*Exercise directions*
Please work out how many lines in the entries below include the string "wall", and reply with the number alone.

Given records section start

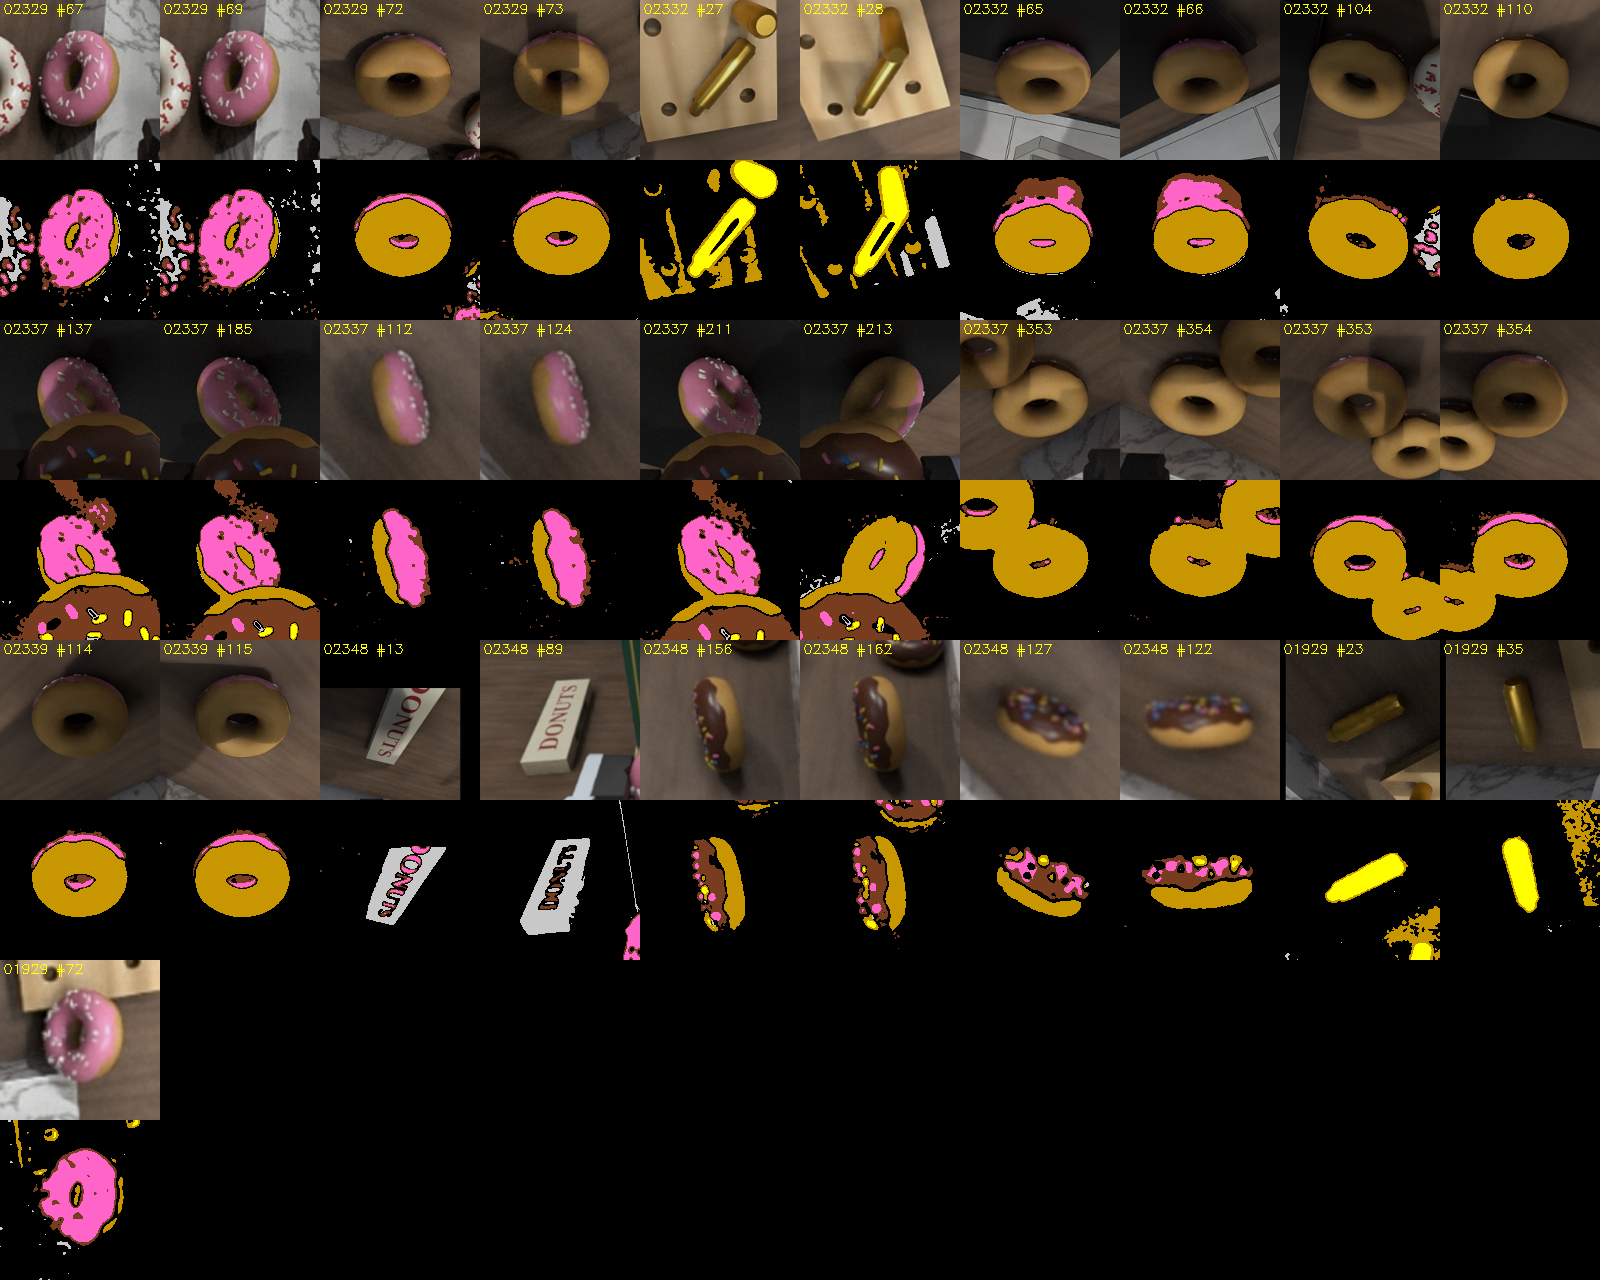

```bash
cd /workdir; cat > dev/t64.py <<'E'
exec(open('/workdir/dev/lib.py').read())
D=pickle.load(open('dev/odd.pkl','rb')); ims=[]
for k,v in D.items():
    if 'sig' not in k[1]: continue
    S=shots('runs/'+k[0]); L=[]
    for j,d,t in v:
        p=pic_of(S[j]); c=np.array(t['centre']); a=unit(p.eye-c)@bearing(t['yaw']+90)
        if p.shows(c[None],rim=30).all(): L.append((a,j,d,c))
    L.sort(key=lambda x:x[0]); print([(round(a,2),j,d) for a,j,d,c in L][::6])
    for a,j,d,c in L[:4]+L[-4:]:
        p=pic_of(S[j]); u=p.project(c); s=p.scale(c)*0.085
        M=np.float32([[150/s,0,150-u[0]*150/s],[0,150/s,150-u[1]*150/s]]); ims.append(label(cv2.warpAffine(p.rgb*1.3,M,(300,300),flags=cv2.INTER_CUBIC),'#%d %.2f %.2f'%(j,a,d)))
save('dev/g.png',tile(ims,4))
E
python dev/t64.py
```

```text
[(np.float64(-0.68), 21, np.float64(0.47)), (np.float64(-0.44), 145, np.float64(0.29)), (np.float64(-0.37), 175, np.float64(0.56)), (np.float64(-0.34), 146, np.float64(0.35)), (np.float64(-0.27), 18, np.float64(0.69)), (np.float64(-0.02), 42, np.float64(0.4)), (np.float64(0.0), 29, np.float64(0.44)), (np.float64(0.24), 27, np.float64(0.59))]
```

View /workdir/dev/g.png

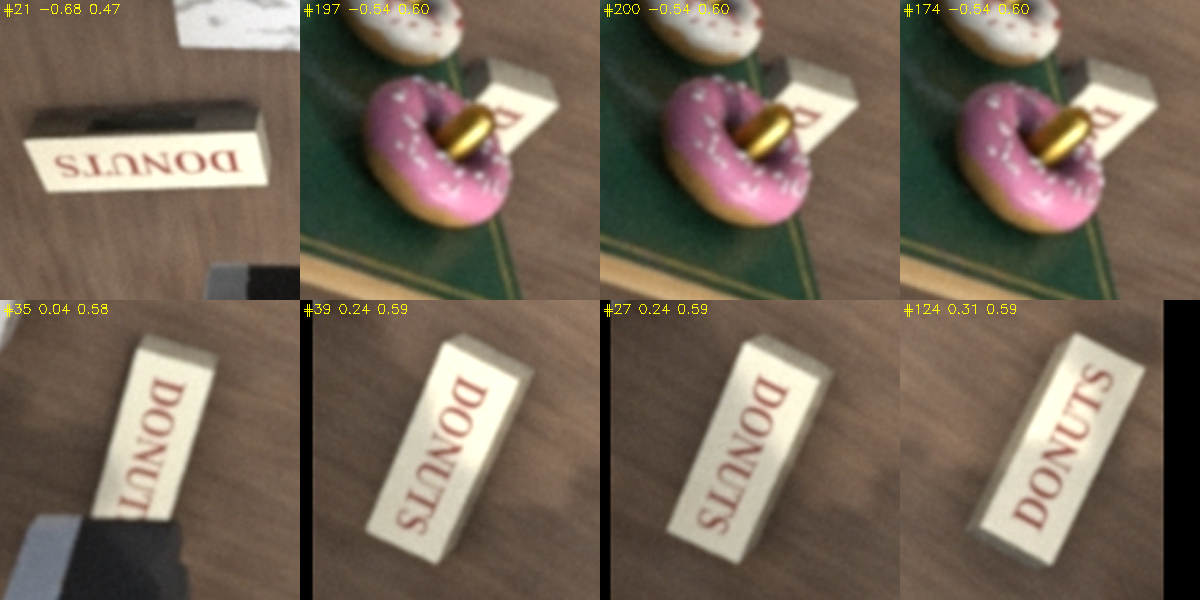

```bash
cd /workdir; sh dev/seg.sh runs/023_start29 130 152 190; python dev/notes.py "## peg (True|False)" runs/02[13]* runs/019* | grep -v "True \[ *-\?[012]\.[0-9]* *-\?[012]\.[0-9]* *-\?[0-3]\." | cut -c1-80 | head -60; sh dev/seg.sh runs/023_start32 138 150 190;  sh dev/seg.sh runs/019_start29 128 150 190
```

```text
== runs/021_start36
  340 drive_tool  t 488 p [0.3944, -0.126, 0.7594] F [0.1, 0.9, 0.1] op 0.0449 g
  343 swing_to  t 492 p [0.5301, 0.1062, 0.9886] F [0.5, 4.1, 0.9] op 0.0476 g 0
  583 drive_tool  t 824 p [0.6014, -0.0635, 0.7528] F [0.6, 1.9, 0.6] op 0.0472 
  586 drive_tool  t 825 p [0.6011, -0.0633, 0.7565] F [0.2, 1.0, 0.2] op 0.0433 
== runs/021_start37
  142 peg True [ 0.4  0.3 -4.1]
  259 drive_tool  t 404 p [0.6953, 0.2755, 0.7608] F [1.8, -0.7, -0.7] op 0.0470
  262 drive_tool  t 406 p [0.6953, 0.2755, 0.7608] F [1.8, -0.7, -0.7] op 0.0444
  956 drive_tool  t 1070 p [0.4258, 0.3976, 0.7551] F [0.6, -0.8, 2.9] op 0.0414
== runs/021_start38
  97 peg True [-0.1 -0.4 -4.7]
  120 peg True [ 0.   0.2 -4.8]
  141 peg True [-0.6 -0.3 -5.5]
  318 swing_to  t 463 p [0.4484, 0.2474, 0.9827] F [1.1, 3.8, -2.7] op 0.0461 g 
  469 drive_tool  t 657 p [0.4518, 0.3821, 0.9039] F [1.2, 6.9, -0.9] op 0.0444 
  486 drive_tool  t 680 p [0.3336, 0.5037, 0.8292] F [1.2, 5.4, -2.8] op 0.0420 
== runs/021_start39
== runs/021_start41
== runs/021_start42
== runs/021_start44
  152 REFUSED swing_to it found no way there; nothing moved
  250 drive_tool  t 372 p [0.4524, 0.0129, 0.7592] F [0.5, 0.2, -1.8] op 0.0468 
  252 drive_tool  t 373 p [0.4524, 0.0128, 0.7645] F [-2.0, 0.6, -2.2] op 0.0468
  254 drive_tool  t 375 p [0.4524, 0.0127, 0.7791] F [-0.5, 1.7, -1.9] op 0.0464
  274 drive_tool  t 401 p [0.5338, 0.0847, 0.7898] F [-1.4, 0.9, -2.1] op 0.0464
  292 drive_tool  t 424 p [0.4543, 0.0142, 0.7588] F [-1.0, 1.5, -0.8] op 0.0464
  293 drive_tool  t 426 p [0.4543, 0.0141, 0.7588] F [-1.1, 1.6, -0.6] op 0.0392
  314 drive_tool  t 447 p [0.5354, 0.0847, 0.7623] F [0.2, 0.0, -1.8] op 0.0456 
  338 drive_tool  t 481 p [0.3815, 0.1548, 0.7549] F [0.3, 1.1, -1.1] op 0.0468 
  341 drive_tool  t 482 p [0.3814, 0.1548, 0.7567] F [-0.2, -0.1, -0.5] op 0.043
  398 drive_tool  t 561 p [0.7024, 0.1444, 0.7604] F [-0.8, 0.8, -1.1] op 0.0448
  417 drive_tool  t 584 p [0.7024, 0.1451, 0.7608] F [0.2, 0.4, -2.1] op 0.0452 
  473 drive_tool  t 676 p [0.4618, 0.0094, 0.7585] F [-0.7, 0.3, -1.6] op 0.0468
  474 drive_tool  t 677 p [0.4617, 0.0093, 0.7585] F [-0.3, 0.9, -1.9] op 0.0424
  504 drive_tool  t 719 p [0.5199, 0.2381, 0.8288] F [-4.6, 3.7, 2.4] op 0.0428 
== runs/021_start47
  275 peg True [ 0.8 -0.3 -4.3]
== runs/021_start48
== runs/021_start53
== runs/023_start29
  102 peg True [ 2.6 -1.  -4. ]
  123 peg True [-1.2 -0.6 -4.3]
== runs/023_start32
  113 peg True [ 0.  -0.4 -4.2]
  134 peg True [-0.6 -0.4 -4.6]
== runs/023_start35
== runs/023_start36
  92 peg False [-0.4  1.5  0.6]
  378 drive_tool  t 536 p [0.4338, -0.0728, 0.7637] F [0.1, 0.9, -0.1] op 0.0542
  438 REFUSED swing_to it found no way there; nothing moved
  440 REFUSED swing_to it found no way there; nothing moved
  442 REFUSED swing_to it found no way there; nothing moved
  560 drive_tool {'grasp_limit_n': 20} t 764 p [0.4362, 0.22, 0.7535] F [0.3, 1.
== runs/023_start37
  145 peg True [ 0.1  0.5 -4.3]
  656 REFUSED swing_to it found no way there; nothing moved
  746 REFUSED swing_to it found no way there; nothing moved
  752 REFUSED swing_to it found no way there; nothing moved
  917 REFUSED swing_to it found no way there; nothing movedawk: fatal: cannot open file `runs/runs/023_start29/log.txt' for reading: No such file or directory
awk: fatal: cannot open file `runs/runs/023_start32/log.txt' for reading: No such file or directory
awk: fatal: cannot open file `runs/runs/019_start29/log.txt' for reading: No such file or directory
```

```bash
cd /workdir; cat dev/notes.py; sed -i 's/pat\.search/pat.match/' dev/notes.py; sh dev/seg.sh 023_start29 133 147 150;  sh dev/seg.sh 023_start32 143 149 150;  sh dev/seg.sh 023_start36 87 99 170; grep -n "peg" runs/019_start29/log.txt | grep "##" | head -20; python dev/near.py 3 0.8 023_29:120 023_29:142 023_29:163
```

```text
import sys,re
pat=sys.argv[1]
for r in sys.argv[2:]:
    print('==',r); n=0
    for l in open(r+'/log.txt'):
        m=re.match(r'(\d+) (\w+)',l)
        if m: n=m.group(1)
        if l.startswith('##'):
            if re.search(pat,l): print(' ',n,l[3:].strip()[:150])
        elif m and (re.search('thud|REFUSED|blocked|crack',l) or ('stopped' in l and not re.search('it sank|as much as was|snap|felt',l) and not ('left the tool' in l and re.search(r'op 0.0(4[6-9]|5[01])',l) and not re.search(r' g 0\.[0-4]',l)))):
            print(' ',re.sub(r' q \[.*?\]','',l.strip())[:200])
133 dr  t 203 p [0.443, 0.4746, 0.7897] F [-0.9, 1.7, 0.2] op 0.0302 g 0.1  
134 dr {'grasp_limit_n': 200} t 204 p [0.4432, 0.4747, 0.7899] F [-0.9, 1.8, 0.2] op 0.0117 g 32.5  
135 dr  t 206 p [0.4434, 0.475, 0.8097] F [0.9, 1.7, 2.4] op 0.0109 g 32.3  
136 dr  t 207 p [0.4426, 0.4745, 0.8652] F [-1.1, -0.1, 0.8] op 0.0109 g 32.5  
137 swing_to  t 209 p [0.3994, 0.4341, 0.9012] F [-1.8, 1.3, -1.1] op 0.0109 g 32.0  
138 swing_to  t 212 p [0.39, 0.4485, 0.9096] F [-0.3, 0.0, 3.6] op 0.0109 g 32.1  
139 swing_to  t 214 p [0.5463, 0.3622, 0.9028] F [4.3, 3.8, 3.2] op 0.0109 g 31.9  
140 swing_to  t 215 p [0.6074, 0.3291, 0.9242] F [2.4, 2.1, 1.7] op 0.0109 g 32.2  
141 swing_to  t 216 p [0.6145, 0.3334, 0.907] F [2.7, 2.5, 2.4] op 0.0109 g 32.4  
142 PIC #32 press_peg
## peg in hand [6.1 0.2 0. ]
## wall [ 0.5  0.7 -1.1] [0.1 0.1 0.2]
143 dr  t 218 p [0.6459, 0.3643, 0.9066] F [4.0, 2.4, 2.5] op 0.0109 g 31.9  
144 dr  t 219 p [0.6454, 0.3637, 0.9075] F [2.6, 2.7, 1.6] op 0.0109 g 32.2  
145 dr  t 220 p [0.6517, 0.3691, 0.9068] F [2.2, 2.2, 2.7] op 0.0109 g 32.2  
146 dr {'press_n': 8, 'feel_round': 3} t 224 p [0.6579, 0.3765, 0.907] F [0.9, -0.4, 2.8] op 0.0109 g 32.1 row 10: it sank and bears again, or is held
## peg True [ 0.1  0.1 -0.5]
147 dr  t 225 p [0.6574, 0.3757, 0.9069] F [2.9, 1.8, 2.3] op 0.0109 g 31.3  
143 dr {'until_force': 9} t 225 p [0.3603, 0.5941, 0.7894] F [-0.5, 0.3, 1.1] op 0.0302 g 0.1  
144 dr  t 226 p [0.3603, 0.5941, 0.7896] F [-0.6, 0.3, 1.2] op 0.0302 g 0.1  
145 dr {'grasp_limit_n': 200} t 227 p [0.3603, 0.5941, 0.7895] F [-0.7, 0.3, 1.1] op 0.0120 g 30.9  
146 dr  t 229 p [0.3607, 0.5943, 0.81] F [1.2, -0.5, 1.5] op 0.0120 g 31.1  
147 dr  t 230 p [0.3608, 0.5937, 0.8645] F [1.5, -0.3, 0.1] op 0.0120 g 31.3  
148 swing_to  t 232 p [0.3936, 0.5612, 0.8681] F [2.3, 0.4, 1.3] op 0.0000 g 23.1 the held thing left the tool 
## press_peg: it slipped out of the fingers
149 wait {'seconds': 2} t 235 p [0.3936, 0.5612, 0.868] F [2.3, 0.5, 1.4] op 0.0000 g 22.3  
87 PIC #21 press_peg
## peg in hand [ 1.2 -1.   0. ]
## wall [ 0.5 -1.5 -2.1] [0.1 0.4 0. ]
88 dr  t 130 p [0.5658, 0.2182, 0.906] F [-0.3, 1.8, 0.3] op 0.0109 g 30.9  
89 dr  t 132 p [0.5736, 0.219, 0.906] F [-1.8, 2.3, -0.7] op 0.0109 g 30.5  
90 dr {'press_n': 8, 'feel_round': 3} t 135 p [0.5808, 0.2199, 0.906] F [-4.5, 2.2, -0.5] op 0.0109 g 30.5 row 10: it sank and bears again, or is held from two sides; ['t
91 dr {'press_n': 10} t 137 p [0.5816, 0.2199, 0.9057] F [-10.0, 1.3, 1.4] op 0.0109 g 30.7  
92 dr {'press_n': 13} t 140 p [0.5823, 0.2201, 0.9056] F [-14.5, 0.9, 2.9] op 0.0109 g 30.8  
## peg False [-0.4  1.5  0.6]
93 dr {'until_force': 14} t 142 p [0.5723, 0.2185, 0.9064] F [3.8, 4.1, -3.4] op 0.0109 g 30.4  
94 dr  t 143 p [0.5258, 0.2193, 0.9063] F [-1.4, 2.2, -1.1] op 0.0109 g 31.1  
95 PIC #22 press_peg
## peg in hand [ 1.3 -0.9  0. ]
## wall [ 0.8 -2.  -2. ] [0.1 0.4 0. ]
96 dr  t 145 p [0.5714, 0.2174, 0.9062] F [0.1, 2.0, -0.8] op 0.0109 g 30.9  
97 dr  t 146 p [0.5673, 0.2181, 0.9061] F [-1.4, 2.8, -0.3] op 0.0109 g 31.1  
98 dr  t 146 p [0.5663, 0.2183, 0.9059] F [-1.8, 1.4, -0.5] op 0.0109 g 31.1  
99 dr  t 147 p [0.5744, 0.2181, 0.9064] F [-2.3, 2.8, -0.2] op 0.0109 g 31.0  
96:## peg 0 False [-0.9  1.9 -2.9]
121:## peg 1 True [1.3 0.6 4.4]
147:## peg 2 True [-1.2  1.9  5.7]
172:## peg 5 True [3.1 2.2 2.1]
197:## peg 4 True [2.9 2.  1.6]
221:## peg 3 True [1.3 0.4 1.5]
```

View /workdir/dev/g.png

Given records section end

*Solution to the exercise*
3